Research cruise on the R/V Seward Johnson from Bardados to Cape Verde and back, Summer 2006
There are still many uncultured marine protists – including within the pico-size fraction. An approach developed in the lab that has generated new discoveries on their evolution and ecology has been sequence partial genomes from cells taken directly from the environment. Because these pico algae have quite large genomes (especially as compared to bacteria), pursuing metagenomic information using “bulk samples” (i.e. collecting cells by filtration of many liters of seawater) has been challenging, and complex to tease apart bioinformatically. Starting in 2005 we combined flow sorting with multiple displacement amplification (developed in Roger Lasken’s lab) in order to specifically target and sequence picophytoeukaryote populations. Our interest has been in sequencing population metagenomes as opposed to single cells. Using this approach we published the first genome sequence (partial genome) for a haptophyte – in this case a pico-prymnesiophyte (Cuvelier et al. PNAS 2010), and a partial Bathycoccus genome (Monier et al. EM 2012, epubl Sept 2011) as well as the complete chloroplast genome of a wild pelagophyte (Worden et al. Current Biology 2012).
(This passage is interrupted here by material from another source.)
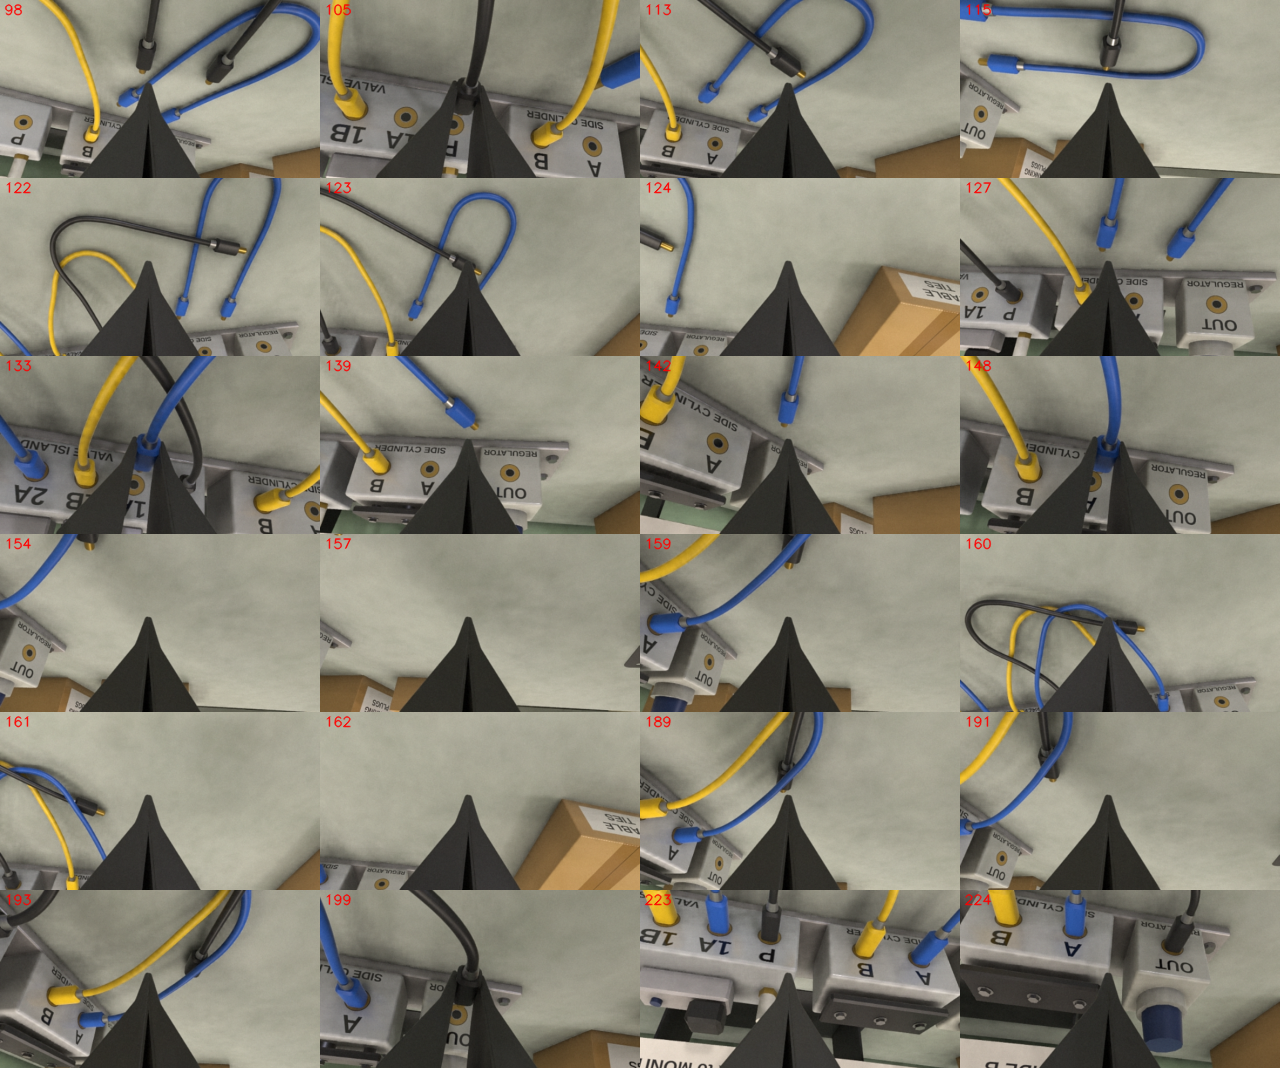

Some of these targeted metagenomes have now been used to analyze traditional Bulk Metagenomes from a well characterized transect from the Pacific coast to open ocean waters (Line 67) and other locations. High resolution contextual environmental data has been analyzed by a number of MBARI scientists — including Ken Johnson and Francisco Chavez. Melding Targeted Metagenomics with Bulk Metagenomics (using the Targeted Metagenomes as reference genomes for uncultureds) revealed the global distribution of a wild Pelagomonas, using a reference plastid genome sequenced directly from the environment (Worden et al. Current Biology 2012), as well as interesting HGT patterns between Ostreococcus andBathycoccus with marine prasinoviruses (Monier et al. EM 2012, epubl Sept 2011).